D U A P U L U H E M P A T
I'm only left with the scars that were created
Tell me why you tried to leave my side like that,
No matter how much i try to throw you away and throw you away, i can't
(SS501 - Love That Can't Be Erased)
-
-
-
"Shad, tahu nggak kenapa aku nerima kamu?" tanya Vica yang tengah berbaring di atas pahanya sementara Arshad mengelus rambutnya dengan sayang.
"Kenapa?" tanya Arshad.
"Soalnya aku yakin kamu nggak akan pernah ninggalin aku."
Arshad mengerutkan keningnya, "Yakin dari segi?"

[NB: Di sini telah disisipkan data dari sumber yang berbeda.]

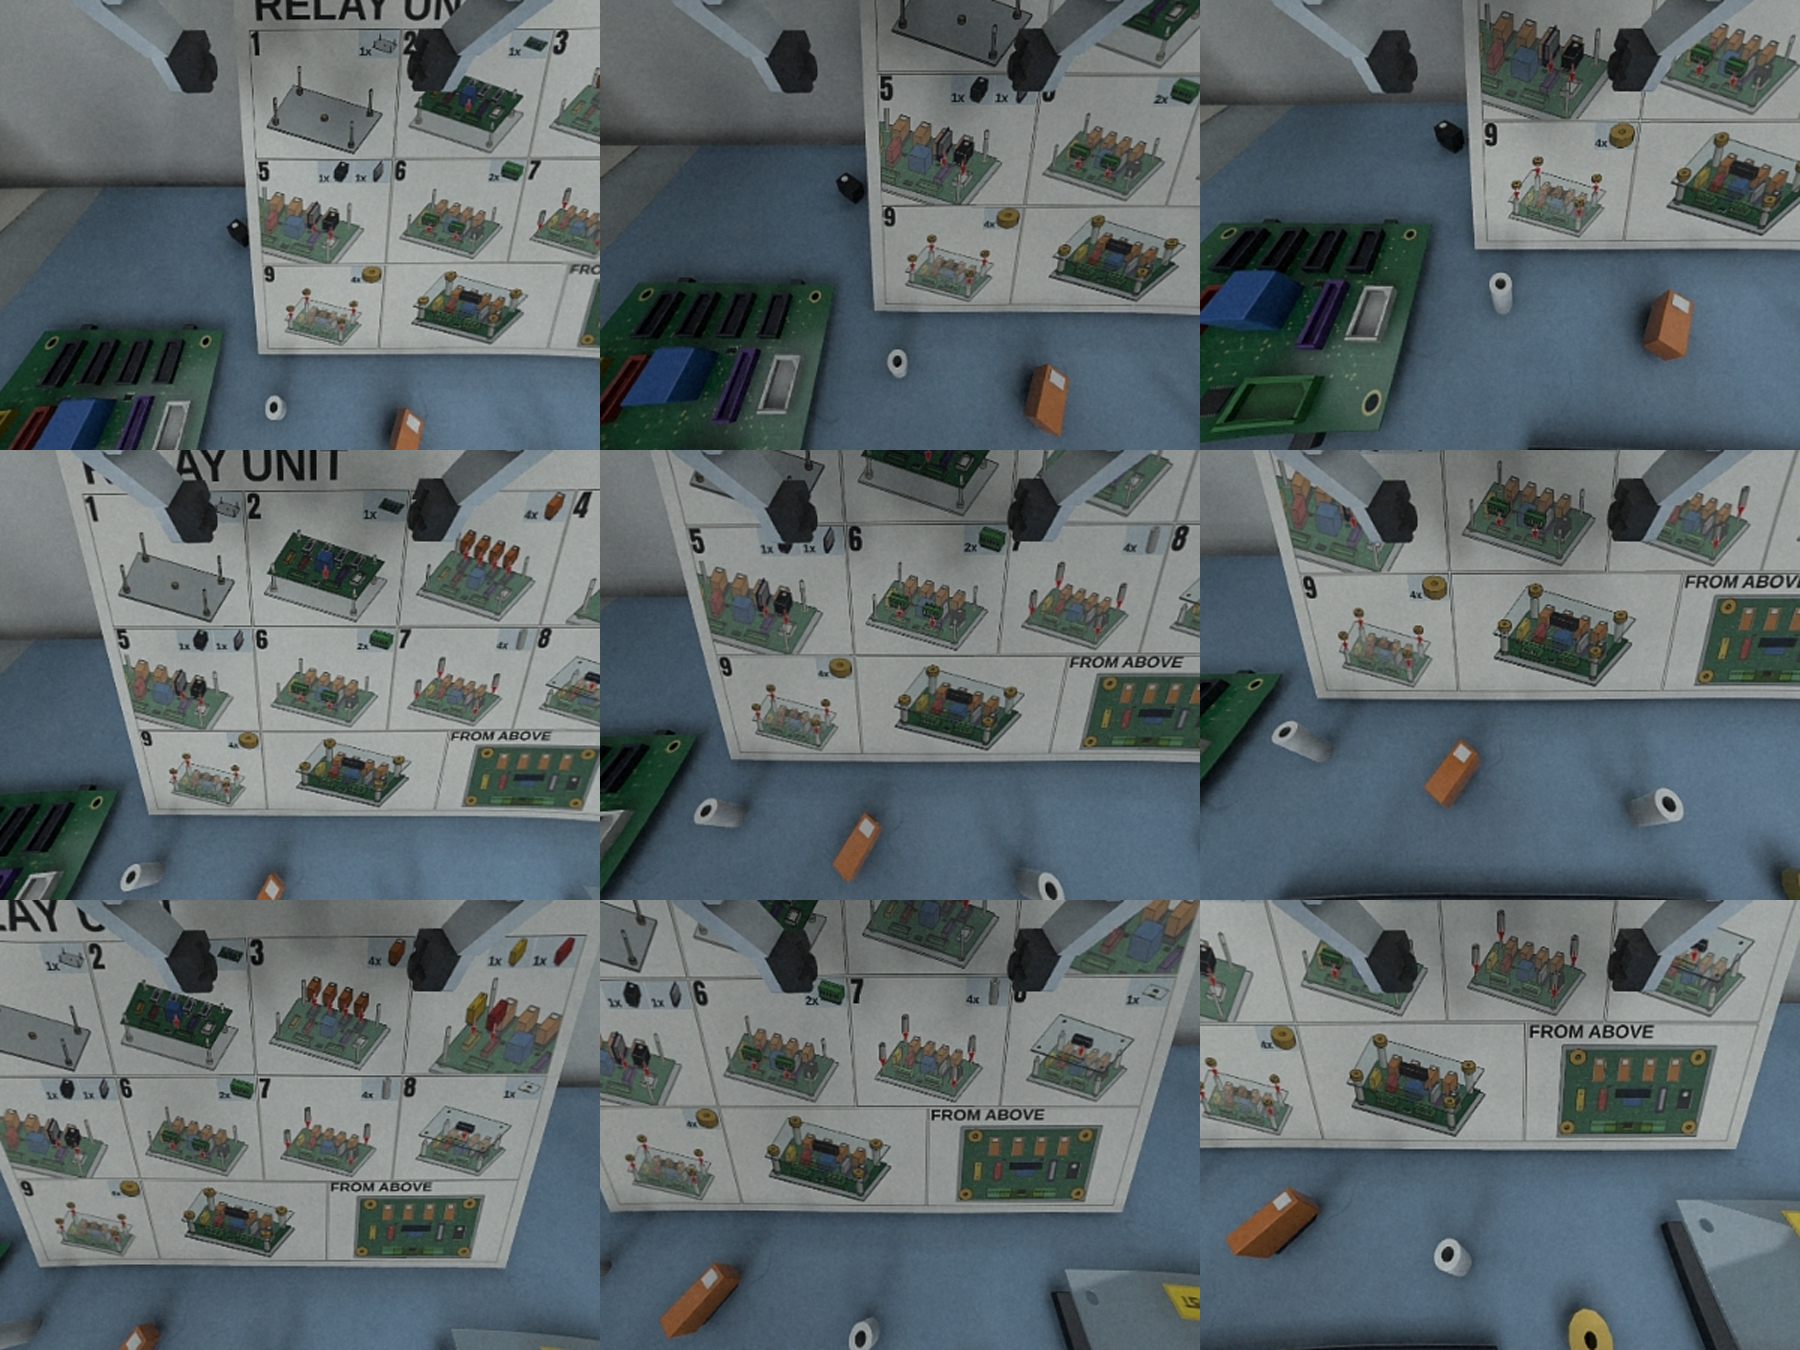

Wanita itu—Vica, terbangun dari posisinya. Ia mensejajarkan dirinya dan bersila di hadapan Arshad, "Pikir aja Shad. Kamu kan jahat, brengsek, bajingan, pokoknya yang jelek-jelek semua ada di kamu. Sementara aku... aku cantik, anak berbakti, cewek baik-baik, udah gitu mandiri juga karena usaha aku stabil. Jadi sebenernya kamu itu beruntung banget dapet aku. Nggak tahu diri banget kalau kamu ninggalin aku, hahahahaha."
****
Ha ha ha.
Ingatan itu benar-benar muncul di waktu yang tepat, menamparnya dengan keras hingga Arshad hanya bisa menyunggingkan senyumnya—menertawakan dirinya sendiri. Manusia paling tidak tahu diri yang harus dimusnahkan dari dunia ini memanglah dirinya. Bagaimana tidak, ia melepaskan orang yang sangat dicintainya—mengganggunya—kemudian menginginkan untuk berada di sekitarnya—menyembunyikan rahasia terbesarnya hingga bersumpah tak akan memberitahukan Vica yang sebenarnya, namun pada akhirnya ia memberitahu Vica, dengan semudah itu. Bahkan lamarannya pada Vica saja membuatnya gugup selama satu minggu.
Ternyata menyakiti orang lain memang semudah ini.
Ah, yakinkah Arshad bahwa ia menyakiti Vica? Memangnya Vica sepeduli itu padanya sampai-sampai kenyataan yang Arshad kubur sejak lama akan menyakitinya?
Oh, Arshad. Bahkan Gilang pun—seseorang yang tak pernah berbagi hidup dengannya akan sangat terluka karena Arshad tak pernah memberitahunya hal terpenting itu.
Oke, lupakan soal Gilang, dan persetan soal rasa malu yang menghantam dirinya. Yang jelas, Arshad hanya ingin memastikan kalau Vica tidak tersakiti dengan perkataannya tadi.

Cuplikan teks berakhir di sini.